Closely related, perhaps a duplicate: (15749) –  Mr.Wizard Jun 9 '13 at 12:16
    
Another one closely related, perhaps a duplicate: Composition of mappings not working as expected –  Artes Jun 9 '13 at 12:55

7 Answers 7

up vote 18 down vote accepted

In many circumstances it is practical and clear to do this with pattern matching.

Option 1

f[x : {{_, _} ..}] := f /@ x

f[{a_, b_}] := a^b

Now:

f[{p, q}]
p^q
f[{{a, b}, {c, d}, {e, f}}]
{a^b, c^d, e^f}

Option 2

The code above it written assuming that your function best operates on a single pair of values: the function is mapped over every pair individually. If however the function is written to more efficiently operate on the list of pairs then it would be better to consider f[{a, b}] as a special case rather than the other way around. For example:

f2[a : {{_, _} ..}] := Power @@ (a\[Transpose])
f2[x : {_, _}] := f2[{x}]

f2[{a, b}]
f2[{{a, b}, {c, d}, {e, f}}]
{a^b}

{a^b, c^d, e^f}

You could use := First @ f2[{x}] if you wish f2 to return a bare a^b in the first instance.

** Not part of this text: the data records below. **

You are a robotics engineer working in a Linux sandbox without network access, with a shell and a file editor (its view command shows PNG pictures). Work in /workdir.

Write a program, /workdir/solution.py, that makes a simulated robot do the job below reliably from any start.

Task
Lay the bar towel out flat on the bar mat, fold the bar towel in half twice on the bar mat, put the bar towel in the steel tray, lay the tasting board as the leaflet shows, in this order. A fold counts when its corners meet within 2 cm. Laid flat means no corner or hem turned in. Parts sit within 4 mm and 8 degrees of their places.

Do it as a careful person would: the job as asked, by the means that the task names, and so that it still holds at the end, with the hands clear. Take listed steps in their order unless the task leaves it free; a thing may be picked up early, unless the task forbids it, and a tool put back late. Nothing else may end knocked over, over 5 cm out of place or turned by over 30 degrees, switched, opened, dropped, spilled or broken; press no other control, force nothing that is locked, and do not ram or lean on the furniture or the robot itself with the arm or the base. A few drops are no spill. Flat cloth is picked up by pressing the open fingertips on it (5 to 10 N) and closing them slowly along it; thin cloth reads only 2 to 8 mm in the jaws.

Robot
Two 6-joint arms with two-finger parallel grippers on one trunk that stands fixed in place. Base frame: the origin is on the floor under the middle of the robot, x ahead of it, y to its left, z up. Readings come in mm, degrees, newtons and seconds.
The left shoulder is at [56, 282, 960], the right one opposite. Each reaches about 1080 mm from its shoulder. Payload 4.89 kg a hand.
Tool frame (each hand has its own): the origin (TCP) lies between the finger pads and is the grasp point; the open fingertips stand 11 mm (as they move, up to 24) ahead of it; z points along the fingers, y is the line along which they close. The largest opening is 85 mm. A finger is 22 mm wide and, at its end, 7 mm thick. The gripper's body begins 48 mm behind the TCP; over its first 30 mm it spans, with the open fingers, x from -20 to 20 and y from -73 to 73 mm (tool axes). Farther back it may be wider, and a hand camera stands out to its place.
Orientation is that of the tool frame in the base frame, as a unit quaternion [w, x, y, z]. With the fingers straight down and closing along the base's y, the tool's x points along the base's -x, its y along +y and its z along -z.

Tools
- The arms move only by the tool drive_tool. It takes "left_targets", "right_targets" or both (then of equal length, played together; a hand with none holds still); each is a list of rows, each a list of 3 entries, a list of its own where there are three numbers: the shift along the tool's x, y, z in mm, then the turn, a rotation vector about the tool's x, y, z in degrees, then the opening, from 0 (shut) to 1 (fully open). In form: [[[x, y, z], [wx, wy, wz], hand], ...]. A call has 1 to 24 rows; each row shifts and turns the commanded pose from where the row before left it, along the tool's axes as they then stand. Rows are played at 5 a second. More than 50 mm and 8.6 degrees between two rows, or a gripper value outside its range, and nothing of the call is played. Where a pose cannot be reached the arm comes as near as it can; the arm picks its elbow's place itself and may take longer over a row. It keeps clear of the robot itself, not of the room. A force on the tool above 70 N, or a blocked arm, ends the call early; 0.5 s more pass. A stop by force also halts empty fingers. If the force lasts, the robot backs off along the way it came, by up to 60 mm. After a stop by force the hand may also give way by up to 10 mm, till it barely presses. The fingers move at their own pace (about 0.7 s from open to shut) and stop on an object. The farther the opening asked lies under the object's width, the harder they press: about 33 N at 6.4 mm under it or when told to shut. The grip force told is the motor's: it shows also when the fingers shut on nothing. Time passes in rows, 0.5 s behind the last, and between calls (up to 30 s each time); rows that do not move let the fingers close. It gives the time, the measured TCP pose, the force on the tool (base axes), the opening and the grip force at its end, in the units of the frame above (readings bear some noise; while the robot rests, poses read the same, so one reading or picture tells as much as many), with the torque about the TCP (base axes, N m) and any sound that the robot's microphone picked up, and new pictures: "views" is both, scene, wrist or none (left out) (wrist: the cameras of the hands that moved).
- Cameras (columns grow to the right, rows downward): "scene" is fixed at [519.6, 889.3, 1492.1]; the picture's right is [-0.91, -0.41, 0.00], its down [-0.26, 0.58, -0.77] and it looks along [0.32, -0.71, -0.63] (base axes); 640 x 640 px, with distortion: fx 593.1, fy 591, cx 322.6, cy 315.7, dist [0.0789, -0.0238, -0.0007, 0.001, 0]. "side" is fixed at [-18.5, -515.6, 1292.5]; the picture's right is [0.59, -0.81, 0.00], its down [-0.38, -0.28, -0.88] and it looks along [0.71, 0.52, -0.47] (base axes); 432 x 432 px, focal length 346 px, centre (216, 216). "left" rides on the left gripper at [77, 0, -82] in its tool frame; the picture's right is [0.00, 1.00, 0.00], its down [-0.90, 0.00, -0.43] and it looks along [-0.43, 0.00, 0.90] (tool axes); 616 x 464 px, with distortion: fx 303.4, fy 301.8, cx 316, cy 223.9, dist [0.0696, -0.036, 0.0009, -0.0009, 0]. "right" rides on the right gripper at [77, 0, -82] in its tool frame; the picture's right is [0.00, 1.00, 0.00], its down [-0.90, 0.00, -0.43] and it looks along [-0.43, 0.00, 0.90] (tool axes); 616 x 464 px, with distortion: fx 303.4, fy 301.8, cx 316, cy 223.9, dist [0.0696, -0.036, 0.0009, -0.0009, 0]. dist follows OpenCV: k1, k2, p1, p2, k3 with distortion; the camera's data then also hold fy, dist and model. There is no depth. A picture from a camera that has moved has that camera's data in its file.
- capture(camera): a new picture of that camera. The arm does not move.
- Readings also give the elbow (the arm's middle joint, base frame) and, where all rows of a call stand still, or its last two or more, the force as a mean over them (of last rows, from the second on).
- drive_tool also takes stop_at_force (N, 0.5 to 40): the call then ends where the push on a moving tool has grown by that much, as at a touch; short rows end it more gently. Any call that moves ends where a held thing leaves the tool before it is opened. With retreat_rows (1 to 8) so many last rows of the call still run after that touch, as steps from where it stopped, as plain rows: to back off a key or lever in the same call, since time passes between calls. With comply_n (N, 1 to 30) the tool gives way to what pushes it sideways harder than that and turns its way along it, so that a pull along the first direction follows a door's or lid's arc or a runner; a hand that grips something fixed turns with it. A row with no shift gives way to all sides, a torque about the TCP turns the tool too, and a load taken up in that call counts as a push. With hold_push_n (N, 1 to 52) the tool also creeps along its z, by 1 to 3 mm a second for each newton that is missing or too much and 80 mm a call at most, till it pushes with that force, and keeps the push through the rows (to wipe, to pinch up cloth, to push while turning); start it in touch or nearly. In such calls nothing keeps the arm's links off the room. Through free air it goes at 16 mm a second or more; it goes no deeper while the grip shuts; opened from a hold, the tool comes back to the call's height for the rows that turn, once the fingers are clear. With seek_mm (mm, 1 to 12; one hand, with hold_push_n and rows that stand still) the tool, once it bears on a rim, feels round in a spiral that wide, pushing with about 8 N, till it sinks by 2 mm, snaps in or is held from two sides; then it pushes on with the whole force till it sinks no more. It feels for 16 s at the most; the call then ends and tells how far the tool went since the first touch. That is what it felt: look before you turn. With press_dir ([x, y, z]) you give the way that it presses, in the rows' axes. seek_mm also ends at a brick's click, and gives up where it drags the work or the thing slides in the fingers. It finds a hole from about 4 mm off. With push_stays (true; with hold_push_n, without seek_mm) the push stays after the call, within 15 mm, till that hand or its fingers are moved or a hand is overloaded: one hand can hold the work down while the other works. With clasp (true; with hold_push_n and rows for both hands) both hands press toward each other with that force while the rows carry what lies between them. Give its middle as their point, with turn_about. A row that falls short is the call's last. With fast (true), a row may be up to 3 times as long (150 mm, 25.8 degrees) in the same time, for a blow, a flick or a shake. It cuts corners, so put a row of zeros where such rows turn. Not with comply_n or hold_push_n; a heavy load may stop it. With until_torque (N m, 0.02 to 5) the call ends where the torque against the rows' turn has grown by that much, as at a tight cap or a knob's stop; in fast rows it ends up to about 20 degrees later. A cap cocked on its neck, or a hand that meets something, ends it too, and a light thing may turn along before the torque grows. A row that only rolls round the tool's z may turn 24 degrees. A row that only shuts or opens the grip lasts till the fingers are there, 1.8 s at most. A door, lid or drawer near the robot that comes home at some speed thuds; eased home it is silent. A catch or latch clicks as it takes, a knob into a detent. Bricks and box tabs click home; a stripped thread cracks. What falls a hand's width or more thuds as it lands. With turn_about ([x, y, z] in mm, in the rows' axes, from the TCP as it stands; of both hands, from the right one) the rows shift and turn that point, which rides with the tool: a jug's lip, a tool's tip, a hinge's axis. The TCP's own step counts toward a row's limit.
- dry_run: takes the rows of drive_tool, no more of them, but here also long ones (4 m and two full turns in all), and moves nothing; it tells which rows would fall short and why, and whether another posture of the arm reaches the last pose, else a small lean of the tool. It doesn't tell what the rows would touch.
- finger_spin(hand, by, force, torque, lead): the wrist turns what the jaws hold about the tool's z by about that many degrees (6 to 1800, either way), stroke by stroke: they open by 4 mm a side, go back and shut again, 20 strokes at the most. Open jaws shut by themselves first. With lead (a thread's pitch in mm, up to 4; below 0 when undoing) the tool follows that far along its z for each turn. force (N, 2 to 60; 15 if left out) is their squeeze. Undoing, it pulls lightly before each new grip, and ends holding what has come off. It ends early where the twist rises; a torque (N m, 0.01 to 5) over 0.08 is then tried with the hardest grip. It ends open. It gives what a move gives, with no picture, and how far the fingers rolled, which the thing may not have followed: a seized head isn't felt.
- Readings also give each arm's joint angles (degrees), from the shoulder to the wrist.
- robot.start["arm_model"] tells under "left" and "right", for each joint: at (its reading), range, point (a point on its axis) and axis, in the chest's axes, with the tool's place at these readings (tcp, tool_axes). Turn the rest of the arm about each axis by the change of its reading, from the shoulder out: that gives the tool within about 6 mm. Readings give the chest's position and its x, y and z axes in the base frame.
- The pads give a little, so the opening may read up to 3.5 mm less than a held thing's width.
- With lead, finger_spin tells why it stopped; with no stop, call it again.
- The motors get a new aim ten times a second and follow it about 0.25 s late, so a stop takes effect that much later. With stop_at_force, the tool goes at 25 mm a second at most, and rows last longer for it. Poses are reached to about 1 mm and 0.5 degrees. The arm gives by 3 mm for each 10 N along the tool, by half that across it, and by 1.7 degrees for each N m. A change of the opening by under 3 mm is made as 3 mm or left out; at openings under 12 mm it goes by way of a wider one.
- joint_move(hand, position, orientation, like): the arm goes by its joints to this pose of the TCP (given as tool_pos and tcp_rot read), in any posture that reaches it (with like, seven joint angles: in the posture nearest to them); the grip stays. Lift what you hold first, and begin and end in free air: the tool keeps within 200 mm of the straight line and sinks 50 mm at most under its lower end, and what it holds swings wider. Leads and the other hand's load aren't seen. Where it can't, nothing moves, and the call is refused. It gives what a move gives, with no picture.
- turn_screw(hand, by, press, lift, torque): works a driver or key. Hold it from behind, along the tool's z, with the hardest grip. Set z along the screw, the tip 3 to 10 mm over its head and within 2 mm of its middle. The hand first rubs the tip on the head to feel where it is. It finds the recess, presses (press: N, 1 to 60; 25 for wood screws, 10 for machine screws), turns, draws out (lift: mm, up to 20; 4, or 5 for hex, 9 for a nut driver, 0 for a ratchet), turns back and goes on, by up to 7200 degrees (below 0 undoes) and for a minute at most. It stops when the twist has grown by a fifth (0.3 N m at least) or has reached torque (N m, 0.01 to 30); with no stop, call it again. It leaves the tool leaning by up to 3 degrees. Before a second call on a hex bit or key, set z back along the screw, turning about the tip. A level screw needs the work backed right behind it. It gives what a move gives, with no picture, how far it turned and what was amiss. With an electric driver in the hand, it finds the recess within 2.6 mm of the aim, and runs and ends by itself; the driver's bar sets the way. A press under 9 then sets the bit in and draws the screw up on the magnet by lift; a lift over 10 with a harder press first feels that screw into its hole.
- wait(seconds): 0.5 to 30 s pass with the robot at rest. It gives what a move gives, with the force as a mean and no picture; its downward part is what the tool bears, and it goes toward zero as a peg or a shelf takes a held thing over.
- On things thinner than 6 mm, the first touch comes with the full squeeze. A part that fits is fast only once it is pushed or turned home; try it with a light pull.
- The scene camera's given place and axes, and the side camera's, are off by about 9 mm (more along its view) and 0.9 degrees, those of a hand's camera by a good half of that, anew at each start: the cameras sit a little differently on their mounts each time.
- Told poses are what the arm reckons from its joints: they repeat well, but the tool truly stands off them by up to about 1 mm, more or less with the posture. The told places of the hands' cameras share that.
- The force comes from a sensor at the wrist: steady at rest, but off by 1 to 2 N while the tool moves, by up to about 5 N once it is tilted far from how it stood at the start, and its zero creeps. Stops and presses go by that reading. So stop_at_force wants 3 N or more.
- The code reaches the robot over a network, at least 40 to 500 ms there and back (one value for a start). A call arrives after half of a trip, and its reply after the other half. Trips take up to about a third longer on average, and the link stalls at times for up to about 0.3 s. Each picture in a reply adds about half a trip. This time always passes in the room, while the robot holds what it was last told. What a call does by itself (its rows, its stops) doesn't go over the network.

The second function is an order of magnitude faster on large packed arrays:

rnd = RandomReal[{1, 19}, {1500000, 2}];

f[rnd]  // Timing // First
f2[rnd] // Timing // First

1.514

0.141

Option 3

Yet another method is to use a single pattern that matches either form, using Alternatives. This method is less common, and may be less efficient than the other options, but it can be quite concise which I appreciate.

Using this the f2 function might be written like this:

f3[{a : {_, _} ..} | a : {_, _}] := Power @@ ({a}\[Transpose])

With a default configuration making this definition produces a message:

Pattern::patv: Name a used for both fixed and variable length patterns. >>

This is not an error but rather a warning that you may have made a mistake. I fairly frequently use pattern names for both fixed and variable length patterns therefore I either turn off or ignore this message.

Function is as f2 above:

f3[{a, b}]
f3[{{a, b}, {c, d}, {e, f}}]
{a^b}

{a^b, c^d, e^f}

A note on definition ordering

Normally multiple DownValues definitions (simple definitions with a pattern on the left side) are automatically ordered by apparent specificity. This is briefly described in the documentation page The Ordering Of Definitions. But, as stated there:

Although in many practical cases, Mathematica can recognize when one rule is more general than another, you should realize that this is not always possible. For example, if two rules both contain complicated conditions, it may not be possible to work out which is more general, and, in fact, there may not be a definite ordering. Whenever the appropriate ordering is not clear, Mathematica stores rules in the order you give them.

In the methods above Mathematica cannot decide the order of the patterns used and the definitions will be tried in the order given. It is important therefore to make the {{_, _} ..} definition first otherwise {{1, 2}, {3, 4}} would be incorrectly matched by {a_, b_}.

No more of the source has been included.